The sentence stems of blame often begin the same way.
So … where to start?
Personal integrity
All of us have needs. It’s in knowing what they are, how to express them and how to meet them that either keeps relationships together or ultimately splits them apart.
If in keeping a ‘relational peace’ one partner remains quiet and submissive, assuming the role of ‘emotional caretaker’ to a more demanding other, then abdication of one's independence results.
Retreating to the small space inside to coddle wounds can feel safer initially in meeting the demands of an emotionally charged relationship. However, this hide-away can very quickly become a hole — and a very deep dark one to climb out of unless other strategies are learned.
Emotional hide-outs destroy intimacy because retreating into oneself means turtling in the hope of protecting soft underbellies that dislike confrontation. So the initial hope of 'keeping the peace' ends up feeling as if you're living in a desert with no mirage on the horizon to seek comfort in.
All we can be lies within ourselves. Our power. Our purpose. Our willingness to give and receive love.
And in knowing one’s needs and bringing personal integrity to how those needs are met means honouring your values and beliefs in such a way that positive healthy relationships are built.
Viktor Frankl wrote: “Between stimulus and response there is a space. In that space is our power to choose our response. In our response lies our growth and our freedom.”

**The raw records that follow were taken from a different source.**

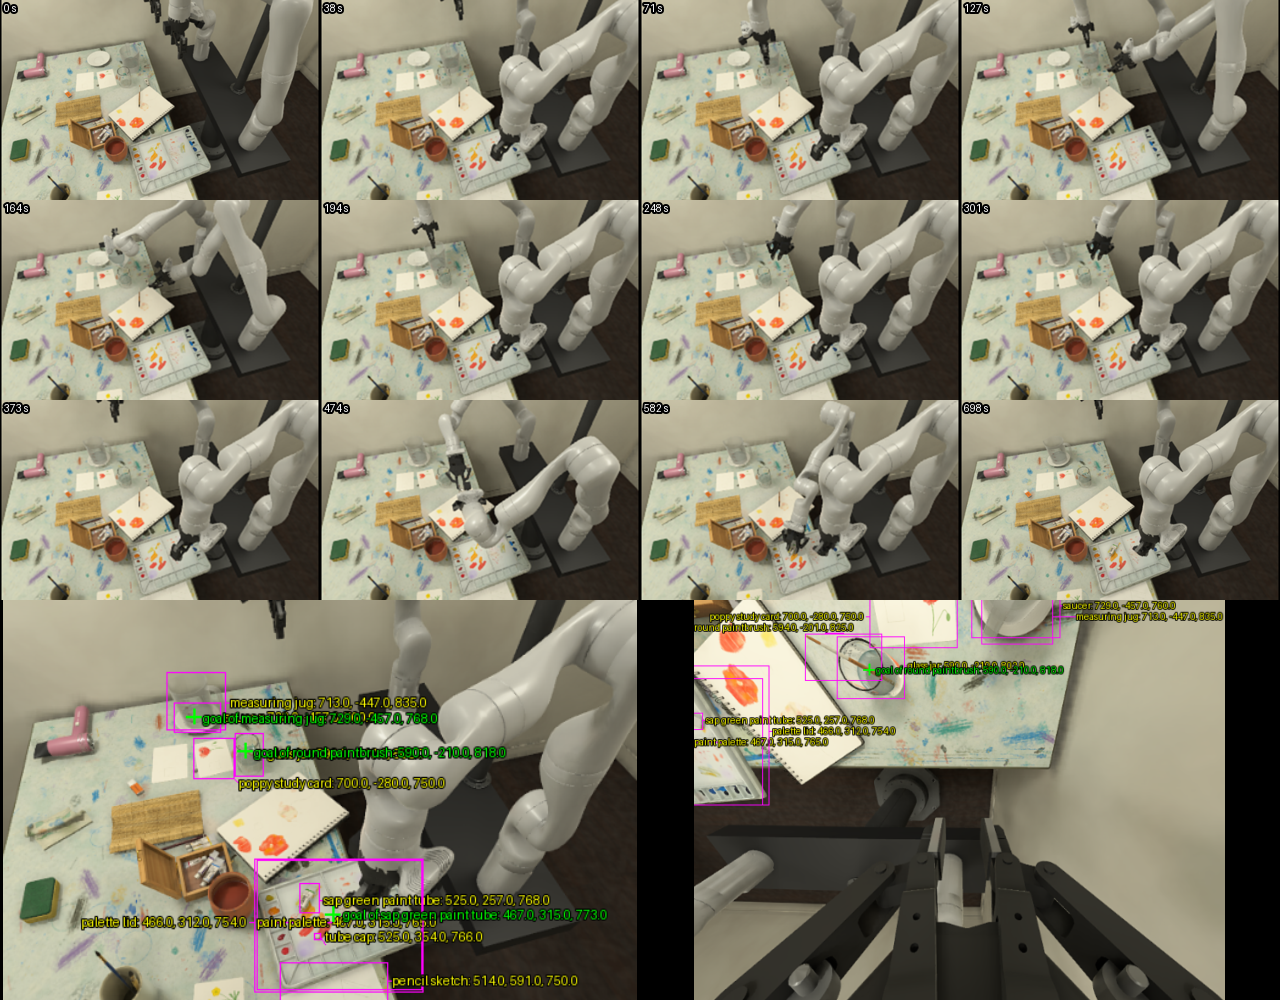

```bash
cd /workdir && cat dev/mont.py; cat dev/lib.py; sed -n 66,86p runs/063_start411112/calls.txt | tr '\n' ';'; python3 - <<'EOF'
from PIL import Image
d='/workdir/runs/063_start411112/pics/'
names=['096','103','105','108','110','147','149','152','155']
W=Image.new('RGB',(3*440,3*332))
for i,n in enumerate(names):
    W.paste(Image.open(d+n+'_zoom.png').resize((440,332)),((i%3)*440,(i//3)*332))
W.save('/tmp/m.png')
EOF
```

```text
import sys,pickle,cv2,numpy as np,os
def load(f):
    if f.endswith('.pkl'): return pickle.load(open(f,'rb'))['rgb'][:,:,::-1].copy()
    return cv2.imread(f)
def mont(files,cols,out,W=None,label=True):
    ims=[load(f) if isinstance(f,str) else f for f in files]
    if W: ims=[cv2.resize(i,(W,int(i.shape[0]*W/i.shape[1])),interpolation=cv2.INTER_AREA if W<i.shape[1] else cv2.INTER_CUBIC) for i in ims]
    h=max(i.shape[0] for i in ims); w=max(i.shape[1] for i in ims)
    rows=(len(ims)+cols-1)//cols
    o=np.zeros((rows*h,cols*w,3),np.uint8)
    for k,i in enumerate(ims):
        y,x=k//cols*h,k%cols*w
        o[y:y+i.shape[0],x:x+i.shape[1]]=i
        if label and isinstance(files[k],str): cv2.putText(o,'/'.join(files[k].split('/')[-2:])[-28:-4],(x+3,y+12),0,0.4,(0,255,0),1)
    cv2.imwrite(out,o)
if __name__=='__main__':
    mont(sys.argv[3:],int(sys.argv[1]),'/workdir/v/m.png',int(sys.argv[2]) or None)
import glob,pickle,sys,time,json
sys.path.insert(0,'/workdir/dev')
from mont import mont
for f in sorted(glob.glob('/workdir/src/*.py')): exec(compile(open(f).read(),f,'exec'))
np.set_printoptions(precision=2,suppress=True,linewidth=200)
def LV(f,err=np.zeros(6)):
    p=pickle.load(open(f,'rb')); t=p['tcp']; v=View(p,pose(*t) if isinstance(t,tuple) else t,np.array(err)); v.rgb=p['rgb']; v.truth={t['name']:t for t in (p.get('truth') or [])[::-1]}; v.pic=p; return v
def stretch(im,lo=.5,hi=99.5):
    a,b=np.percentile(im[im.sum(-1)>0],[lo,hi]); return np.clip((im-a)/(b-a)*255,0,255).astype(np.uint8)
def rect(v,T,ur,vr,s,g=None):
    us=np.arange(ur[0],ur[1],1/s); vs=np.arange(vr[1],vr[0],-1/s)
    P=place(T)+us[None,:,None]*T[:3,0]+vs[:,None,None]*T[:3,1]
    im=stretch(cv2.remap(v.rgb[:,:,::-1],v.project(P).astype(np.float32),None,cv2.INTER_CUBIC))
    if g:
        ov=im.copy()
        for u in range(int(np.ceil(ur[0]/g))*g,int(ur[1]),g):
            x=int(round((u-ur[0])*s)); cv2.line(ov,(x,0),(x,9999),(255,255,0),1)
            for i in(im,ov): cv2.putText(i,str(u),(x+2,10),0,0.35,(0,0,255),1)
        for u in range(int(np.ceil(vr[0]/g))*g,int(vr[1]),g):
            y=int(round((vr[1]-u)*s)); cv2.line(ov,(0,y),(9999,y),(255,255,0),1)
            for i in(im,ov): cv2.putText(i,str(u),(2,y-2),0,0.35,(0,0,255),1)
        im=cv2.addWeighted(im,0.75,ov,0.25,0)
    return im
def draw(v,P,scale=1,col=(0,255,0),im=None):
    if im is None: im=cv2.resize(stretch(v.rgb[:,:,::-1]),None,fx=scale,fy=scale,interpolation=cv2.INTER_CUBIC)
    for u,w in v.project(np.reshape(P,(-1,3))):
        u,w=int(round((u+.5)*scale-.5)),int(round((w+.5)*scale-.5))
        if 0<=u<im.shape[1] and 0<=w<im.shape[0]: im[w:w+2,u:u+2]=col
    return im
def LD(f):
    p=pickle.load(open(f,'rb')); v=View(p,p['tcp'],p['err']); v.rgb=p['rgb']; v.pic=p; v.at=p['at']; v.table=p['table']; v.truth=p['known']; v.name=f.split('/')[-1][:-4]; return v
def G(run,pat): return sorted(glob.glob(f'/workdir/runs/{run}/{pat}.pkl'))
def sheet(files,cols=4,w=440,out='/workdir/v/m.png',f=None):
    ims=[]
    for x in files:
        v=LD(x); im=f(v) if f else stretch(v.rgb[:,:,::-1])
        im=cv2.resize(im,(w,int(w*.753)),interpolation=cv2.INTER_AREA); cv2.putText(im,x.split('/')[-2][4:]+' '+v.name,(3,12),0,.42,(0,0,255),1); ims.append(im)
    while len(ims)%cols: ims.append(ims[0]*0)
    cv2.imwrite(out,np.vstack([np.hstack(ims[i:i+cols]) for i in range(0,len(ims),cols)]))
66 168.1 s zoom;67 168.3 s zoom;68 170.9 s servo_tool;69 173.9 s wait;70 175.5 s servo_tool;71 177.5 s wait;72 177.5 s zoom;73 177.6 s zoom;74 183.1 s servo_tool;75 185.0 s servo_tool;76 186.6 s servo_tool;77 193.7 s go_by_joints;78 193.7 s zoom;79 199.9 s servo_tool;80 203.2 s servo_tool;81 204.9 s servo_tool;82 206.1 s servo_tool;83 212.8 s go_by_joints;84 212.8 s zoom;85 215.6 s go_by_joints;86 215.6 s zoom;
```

(In other words, freedom comes when you’re not sucked into old habits.)
Virginia Satir (1916–88), a renowned relationship therapist, ran family workshops as part of her practice. During her workshops she offered a group activity, asking people to gently ‘bump’ into another participant’s belly button with their own. Her aim was to help people see our commonality — our shared sense of humanity and need for internal nourishment. We all come from the same connected place.
While belly buttons may unite us, once back in the job of ‘living’ each of us develops a set of ‘rules’ to live by. Whether we consciously are aware of these rules or not doesn’t mean they don’t exist.
Most would agree that a rule like: ‘stopping at red lights’ keeps us safe. If we follow the rule, we have a good chance of reaching our destination. Adopting rules often happens subliminally by watching and listening to others, seeing what works or doesn’t and modifying the process to suit one’s own needs.
One ‘rule’ I adopted from younger years was: ‘Happy and successful relationships don’t have arguments’. Not very realistic. With hindsight, I think it came from my mother who always hushed raised or angry voices at home with: ‘Shhh, the neighbours will hear — what will they think?’.
While I never recall her actually saying: ‘Happy relationships (aka happy families) don’t have arguments’ — that was the internal message I created from those childhood experiences.
Was it helpful? NOOOOOO!!! Did my belief system around relationships and raised voices need updating? YESSSSS!!!
Arguments and disagreements are problematic if they don’t respect another person. They’re a problem if one person feels intimidated to express an opinion and yelling is the result of pent-up steam being let off. It’s about holding one’s position as part of boundary setting and self-respect.
People in strong relationships look to gain greater awareness around how to communicate in ways that open opportunities for greater intimacy. How to express their own needs in positive ways and how to keep a balanced credit card so that needs are met within a supportive environment.
If you're interested in hearing more about how to build a more mindfully aware relationship, then you're invited to join an upcoming online seminar. Free registration.
A thought …
We learn relational patterns (and how to be in a relationship) through observing those around — usually parents and grandparents. Because of this, our lives can follow generational patterns.
If relationship-building skills are not updated so that you have a well-balanced accounting sheet that can survive a few rough patches, what will your children carry into their relationships that will affect not only their generation but also the ones following?